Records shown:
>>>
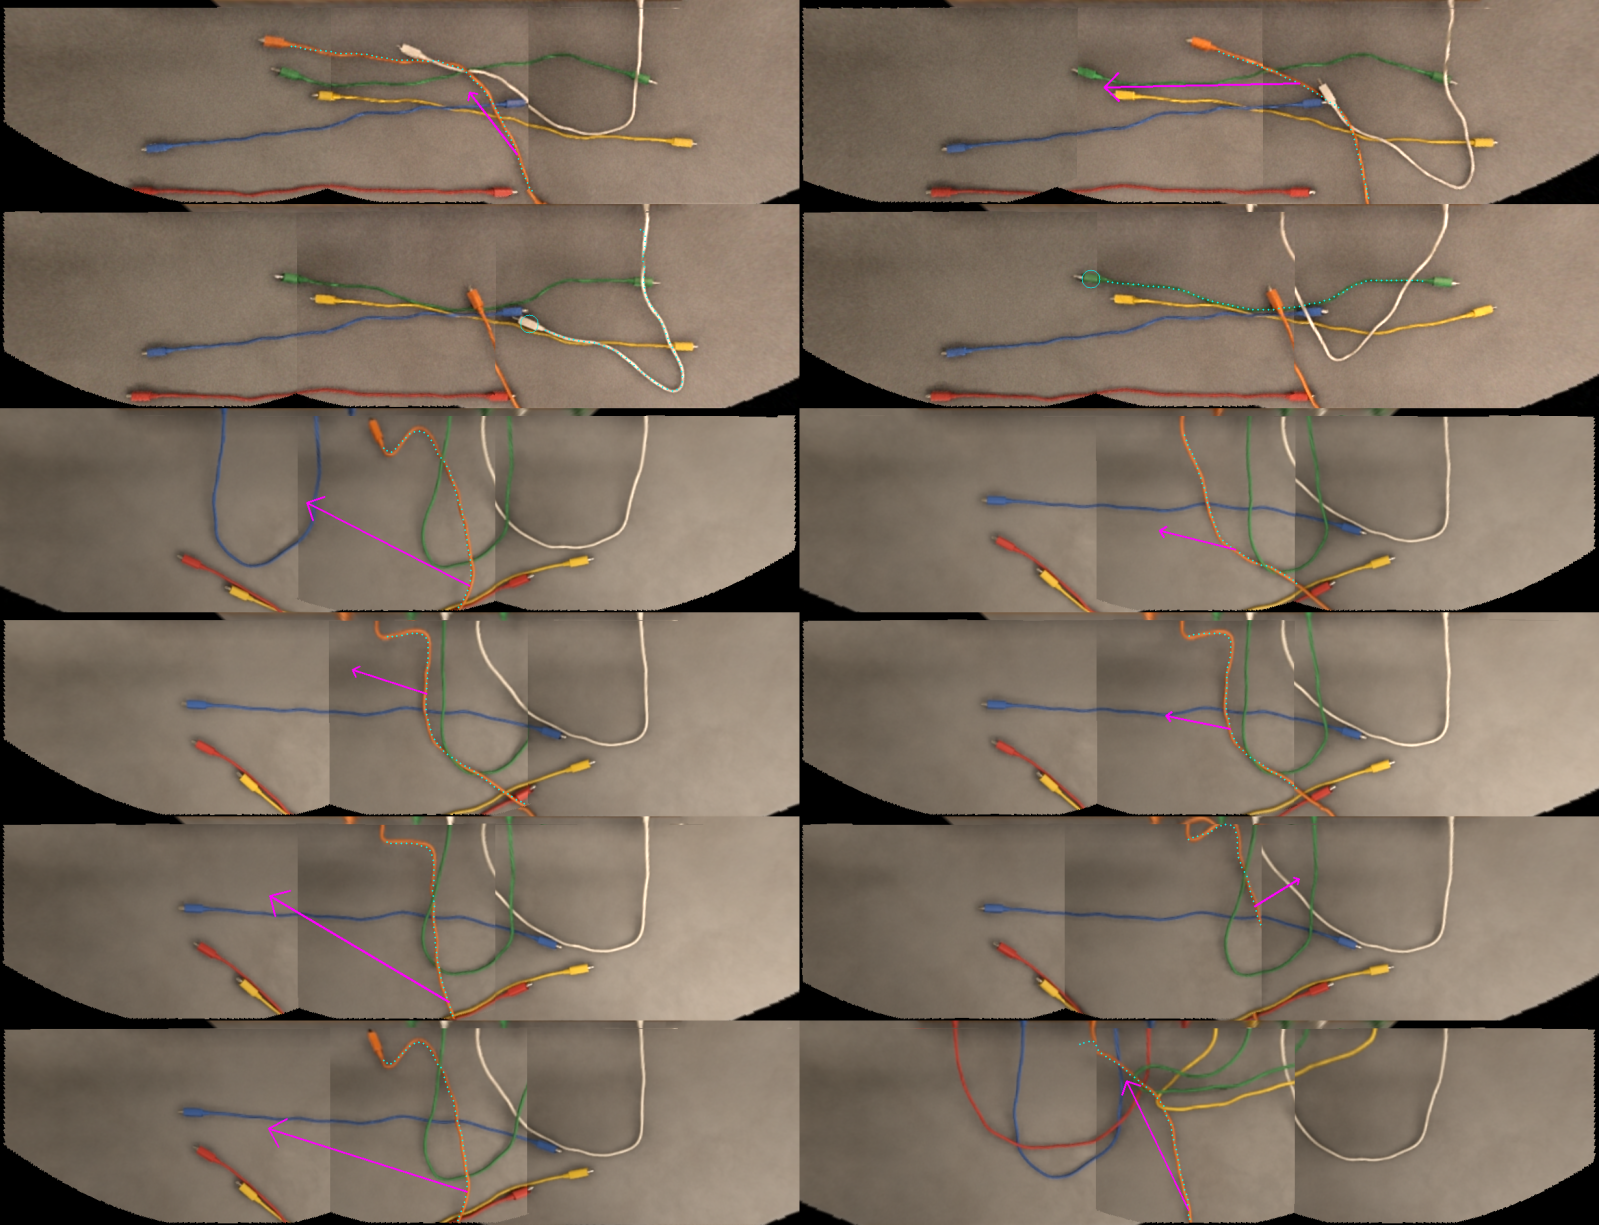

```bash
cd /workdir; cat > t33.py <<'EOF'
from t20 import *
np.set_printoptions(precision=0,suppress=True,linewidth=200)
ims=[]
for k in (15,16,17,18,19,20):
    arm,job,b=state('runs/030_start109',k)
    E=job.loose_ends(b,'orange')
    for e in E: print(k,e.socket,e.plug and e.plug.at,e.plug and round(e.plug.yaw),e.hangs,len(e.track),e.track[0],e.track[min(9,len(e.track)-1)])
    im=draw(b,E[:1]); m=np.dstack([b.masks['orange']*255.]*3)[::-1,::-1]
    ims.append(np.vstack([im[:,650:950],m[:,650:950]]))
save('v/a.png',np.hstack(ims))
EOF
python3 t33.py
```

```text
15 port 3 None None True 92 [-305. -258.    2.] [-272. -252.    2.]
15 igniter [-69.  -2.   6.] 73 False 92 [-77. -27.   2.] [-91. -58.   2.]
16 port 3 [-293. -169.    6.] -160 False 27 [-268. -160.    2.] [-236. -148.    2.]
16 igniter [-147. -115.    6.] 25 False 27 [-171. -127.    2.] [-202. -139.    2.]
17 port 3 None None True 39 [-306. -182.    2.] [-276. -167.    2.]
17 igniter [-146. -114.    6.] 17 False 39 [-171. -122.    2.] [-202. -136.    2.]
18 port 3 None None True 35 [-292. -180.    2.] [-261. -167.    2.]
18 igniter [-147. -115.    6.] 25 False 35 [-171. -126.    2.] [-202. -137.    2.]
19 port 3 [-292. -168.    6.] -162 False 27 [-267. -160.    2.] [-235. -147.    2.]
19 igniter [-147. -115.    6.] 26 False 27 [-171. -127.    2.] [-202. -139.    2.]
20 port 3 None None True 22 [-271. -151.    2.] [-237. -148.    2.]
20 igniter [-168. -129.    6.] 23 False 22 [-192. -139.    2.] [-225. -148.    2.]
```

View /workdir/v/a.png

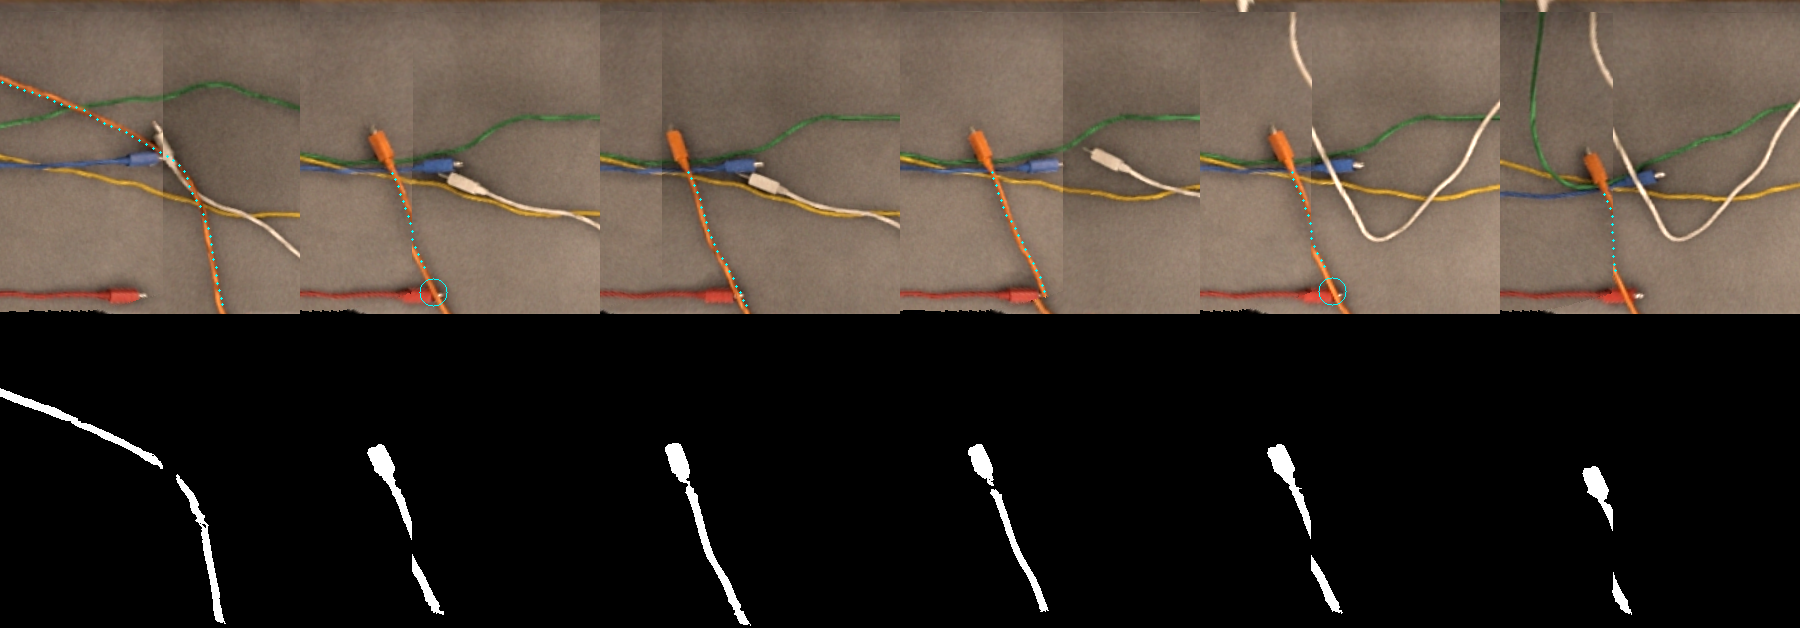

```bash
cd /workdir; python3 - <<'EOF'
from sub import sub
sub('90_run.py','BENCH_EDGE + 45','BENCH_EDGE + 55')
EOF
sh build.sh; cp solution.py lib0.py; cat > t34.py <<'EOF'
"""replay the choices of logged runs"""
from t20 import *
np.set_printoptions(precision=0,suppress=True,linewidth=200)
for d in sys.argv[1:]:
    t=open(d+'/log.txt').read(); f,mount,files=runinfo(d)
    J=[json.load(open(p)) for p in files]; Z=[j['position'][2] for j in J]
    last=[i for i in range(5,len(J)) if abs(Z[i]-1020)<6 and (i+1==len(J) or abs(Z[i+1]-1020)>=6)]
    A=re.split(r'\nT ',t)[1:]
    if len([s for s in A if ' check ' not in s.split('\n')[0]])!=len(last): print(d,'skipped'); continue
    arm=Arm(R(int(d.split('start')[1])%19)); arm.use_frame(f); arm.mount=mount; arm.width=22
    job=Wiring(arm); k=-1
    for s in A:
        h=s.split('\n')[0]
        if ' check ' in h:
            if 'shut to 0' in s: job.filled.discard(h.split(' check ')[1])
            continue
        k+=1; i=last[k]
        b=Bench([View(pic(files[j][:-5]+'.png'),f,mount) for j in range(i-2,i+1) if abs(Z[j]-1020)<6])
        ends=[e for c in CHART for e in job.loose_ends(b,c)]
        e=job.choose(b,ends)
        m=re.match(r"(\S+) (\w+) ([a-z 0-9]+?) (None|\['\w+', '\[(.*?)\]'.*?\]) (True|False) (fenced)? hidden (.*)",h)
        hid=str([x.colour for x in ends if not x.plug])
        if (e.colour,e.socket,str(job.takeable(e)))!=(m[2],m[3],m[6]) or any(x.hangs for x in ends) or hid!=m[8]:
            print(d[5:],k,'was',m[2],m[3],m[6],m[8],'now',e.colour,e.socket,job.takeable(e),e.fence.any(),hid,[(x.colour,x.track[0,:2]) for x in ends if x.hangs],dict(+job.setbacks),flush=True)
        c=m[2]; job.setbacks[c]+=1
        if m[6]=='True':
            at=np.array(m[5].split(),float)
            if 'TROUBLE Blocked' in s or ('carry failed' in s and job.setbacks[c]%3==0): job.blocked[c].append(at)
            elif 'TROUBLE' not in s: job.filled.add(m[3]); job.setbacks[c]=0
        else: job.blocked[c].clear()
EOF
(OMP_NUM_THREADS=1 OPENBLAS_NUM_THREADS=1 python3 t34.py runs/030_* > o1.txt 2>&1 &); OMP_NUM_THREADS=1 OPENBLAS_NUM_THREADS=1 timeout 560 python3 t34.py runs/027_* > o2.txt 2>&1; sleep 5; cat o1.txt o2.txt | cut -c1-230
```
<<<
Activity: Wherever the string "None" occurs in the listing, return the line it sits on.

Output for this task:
15 port 3 None None True 92 [-305. -258.    2.] [-272. -252.    2.]
17 port 3 None None True 39 [-306. -182.    2.] [-276. -167.    2.]
18 port 3 None None True 35 [-292. -180.    2.] [-261. -167.    2.]
20 port 3 None None True 22 [-271. -151.    2.] [-237. -148.    2.]
        m=re.match(r"(\S+) (\w+) ([a-z 0-9]+?) (None|\['\w+', '\[(.*?)\]'.*?\]) (True|False) (fenced)? hidden (.*)",h)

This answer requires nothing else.